Blakaj dice che anche dopo il 2 maggio, nessuna dichiarazione del trovato sarà finalizzata

“Il Direttore Esecutivo per la Legge Umanitaria, Φx1> Bekim Blakaj, ha dichiarato che la Serbia non ha mai avuto la volontà politica di offrire informazioni sulle persone scomparse durante la guerra in Kosovo. Blakaj ha anche detto che la Serbia non lo avrebbe fatto anche se la dichiarazione [...] è stata completata come ultimo passo.
Blakaj ha anche detto che una cosa del genere non sarebbe stata fatta anche se le dichiarazioni sconosciute al 2 maggio incontro tra il primo ministro del Kosovo Albin Kurti e il presidente serbo Aleksandar Vuciq sono stati finalizzati.
La Serbia farà del suo meglio per non attuare questa dichiarazione... È vero anche in passato, ci sono stati impegni, e ci sono state dichiarazioni di fatto, e ci sono state dichiarazioni... ma le parti hanno anche concordato in passato per affrontare questo problema come una questione umanitaria, ma non abbiamo visto in pratica ciò che è accaduto “, ha detto.

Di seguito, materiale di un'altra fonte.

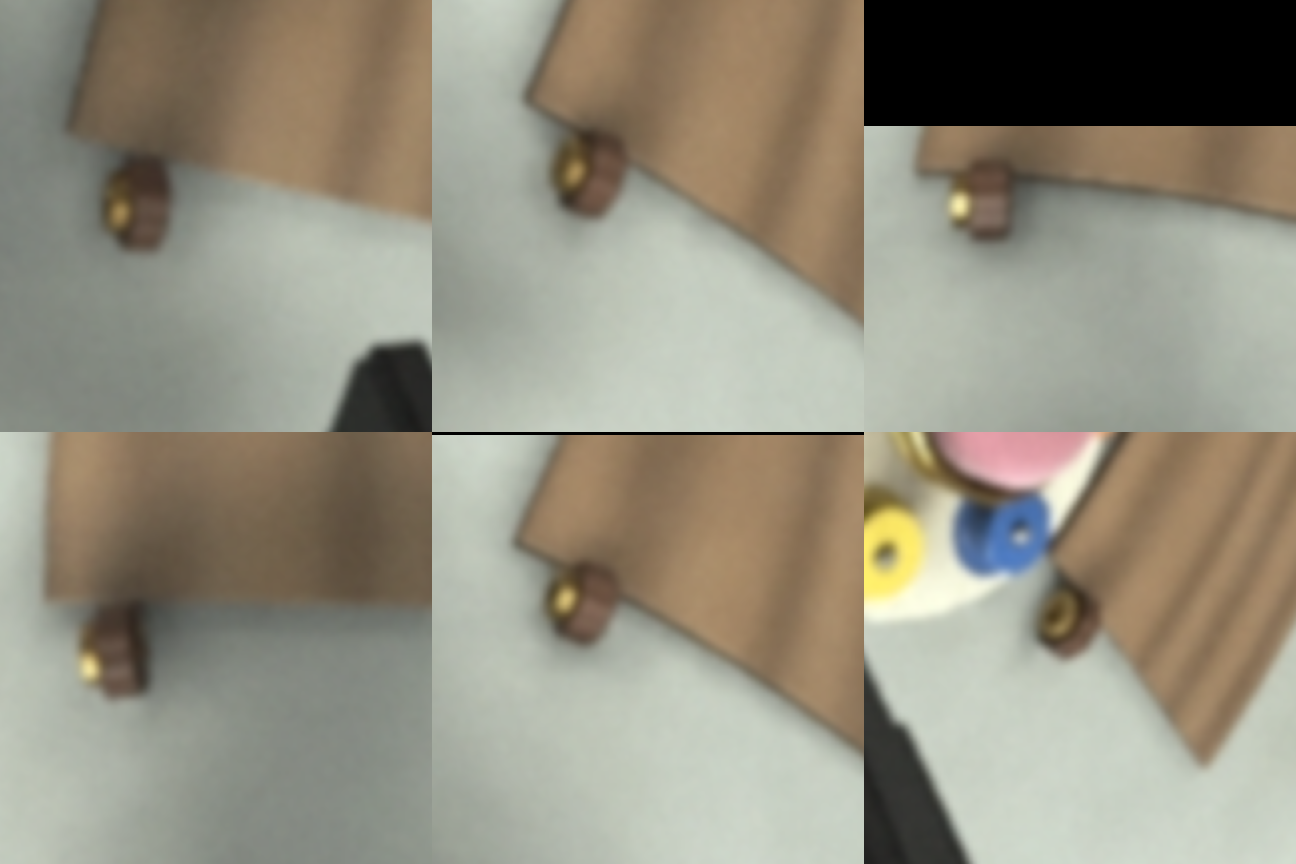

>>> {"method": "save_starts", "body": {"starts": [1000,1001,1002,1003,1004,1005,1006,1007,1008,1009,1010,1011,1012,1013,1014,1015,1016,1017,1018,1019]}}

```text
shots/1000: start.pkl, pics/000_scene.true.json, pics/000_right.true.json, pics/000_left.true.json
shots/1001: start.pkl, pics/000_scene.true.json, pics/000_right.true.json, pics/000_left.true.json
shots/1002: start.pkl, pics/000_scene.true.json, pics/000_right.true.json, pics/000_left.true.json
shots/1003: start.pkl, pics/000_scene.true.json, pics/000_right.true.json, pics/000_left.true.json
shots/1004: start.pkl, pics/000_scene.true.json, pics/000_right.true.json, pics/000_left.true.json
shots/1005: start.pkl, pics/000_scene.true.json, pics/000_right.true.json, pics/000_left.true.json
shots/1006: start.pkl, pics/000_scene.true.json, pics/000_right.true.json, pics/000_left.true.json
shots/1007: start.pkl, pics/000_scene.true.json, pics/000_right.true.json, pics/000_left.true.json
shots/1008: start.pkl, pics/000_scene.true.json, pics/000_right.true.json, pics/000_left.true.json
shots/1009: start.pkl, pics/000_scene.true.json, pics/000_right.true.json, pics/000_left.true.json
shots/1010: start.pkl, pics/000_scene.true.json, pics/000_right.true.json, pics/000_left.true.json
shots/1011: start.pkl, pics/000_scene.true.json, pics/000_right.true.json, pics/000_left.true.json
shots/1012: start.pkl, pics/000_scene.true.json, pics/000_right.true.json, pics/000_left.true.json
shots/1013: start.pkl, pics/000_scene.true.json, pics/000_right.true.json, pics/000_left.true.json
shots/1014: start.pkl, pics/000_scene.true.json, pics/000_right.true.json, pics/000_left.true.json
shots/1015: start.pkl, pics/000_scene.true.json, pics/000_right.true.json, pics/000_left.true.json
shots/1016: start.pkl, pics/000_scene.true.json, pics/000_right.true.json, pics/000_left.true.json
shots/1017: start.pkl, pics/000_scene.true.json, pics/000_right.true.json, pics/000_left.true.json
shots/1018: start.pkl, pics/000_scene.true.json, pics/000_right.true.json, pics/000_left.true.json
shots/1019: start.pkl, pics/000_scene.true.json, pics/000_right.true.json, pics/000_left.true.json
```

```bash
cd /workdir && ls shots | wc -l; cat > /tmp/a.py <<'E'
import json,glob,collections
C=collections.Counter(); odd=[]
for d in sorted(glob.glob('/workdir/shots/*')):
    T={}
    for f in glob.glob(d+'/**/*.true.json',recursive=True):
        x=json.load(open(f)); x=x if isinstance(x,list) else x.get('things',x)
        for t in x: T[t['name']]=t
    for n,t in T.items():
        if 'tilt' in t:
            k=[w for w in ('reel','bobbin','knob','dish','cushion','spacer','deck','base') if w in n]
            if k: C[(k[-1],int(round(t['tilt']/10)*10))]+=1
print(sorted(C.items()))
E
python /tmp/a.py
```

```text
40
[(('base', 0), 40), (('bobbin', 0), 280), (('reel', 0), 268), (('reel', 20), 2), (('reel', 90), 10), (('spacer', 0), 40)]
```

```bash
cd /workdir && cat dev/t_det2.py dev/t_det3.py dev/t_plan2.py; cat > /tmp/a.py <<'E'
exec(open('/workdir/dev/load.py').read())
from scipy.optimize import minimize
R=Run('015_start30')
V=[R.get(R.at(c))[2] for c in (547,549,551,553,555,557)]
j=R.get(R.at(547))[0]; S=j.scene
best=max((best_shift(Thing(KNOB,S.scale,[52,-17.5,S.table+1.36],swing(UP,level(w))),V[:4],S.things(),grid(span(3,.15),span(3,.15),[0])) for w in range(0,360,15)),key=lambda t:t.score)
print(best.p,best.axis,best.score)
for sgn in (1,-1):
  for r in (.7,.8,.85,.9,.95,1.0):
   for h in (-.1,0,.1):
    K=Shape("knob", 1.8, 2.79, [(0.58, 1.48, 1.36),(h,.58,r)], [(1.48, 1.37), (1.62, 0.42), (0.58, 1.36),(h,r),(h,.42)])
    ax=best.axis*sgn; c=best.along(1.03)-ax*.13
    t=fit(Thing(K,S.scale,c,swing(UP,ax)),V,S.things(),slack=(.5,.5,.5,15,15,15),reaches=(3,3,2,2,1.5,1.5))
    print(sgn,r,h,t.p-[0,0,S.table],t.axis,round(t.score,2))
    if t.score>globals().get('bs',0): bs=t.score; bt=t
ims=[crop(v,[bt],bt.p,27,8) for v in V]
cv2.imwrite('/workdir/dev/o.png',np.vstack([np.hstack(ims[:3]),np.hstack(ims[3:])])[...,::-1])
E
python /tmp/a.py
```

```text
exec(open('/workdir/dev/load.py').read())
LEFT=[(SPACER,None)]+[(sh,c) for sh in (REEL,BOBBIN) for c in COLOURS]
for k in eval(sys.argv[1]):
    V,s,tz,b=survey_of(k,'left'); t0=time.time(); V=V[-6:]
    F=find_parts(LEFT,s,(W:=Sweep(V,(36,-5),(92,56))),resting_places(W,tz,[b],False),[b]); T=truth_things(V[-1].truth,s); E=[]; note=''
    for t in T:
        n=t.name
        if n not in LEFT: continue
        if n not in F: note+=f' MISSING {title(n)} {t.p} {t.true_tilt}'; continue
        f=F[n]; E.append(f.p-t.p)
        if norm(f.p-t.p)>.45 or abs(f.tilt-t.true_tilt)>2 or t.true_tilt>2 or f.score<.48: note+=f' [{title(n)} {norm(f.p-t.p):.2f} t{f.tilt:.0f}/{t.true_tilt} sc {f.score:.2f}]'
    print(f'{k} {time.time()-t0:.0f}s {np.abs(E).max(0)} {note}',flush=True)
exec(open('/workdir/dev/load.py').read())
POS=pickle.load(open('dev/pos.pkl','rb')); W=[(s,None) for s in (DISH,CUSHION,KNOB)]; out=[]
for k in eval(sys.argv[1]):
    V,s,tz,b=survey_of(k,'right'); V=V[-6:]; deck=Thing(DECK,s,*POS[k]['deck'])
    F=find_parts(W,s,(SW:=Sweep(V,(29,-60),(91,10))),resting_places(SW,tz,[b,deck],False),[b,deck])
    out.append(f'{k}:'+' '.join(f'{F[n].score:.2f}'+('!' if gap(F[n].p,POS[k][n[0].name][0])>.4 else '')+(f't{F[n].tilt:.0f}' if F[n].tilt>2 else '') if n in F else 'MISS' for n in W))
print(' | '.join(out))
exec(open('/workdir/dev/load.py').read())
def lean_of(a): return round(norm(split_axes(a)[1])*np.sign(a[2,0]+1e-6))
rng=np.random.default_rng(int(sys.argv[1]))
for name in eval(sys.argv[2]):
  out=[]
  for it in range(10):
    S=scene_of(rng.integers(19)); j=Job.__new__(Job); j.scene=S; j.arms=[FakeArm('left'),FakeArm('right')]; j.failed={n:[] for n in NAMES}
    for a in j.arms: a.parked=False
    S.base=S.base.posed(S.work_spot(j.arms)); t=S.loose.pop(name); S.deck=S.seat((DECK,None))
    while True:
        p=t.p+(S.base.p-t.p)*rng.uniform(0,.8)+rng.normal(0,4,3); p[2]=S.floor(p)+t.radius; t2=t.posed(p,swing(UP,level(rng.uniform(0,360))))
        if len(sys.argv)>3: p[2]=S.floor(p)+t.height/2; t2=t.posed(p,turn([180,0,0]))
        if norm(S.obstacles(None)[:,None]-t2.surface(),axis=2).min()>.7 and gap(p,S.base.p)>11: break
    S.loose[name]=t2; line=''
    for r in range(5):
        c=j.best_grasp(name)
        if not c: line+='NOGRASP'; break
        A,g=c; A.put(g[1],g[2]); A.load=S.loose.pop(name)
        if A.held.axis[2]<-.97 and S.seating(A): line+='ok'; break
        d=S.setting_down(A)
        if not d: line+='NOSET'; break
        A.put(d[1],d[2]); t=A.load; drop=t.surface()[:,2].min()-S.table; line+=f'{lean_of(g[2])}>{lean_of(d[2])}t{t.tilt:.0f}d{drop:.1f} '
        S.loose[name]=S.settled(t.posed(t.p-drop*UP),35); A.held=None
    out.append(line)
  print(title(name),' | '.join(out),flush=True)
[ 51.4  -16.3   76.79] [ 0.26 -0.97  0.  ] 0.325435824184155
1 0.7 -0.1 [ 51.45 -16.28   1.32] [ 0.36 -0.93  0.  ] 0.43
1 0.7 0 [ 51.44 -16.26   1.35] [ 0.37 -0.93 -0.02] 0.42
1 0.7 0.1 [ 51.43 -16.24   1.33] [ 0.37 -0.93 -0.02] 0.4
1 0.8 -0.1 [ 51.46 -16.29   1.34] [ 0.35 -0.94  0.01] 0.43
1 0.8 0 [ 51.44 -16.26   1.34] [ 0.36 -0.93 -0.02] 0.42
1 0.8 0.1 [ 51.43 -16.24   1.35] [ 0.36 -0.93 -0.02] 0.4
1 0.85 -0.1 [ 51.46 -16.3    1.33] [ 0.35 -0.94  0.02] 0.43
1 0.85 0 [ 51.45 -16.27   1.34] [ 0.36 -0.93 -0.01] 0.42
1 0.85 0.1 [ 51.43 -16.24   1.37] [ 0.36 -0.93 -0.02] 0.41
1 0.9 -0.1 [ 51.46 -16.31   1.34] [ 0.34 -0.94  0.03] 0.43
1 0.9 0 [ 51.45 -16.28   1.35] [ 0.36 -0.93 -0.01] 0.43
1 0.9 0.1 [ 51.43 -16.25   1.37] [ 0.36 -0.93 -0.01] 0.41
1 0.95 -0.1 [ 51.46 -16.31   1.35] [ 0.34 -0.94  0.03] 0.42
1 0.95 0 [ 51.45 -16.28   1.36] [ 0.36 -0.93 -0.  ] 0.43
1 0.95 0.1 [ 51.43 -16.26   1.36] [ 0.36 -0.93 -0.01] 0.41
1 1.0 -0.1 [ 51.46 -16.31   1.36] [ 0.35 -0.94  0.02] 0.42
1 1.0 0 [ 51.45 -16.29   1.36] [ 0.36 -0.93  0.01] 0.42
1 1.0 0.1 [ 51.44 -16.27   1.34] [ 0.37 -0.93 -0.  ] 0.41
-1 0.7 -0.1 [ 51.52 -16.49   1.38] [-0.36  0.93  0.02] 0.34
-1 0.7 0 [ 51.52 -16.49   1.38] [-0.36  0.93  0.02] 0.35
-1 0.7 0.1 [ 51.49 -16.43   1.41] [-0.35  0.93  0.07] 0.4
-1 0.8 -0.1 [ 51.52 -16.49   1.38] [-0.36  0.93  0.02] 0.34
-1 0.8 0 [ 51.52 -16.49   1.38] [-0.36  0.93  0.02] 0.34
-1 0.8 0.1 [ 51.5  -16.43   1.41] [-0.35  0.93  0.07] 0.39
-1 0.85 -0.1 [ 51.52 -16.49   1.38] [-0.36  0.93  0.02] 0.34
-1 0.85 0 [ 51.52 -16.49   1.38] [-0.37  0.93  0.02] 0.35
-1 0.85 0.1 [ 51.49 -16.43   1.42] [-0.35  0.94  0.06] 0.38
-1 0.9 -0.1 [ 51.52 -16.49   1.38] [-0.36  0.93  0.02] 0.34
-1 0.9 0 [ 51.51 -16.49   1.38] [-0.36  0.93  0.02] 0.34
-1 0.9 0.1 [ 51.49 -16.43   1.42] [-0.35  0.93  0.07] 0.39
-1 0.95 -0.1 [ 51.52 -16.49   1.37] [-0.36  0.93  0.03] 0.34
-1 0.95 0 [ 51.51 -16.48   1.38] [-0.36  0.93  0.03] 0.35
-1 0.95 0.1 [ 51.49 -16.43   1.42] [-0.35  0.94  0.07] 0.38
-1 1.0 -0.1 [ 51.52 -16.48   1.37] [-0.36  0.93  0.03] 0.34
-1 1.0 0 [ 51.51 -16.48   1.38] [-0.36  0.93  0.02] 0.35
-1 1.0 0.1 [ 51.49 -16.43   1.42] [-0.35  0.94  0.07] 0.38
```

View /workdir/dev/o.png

Anche Blakaj in Tv1, ha detto che la Serbia ha avuto informazioni sui luoghi del cimitero di massa che sono stati scoperti anni fa, ma che, secondo lui, non ha mai avuto la volontà politica di risolvere questo problema.
La domanda è che la Serbia ha ovviamente avuto informazioni precise sulla posizione del cimitero di massa che è stato scoperto diversi anni fa. Per il cimitero di Rudnica non è lontana da una caserma militare, si può immaginare che qualcuno avrebbe potuto abbattere una caserma militare per seppellire almeno 52 persone e non istituzioni. Quindi non c'è stata semplicemente nessuna volontà politica di offrire informazioni”, ha aggiunto.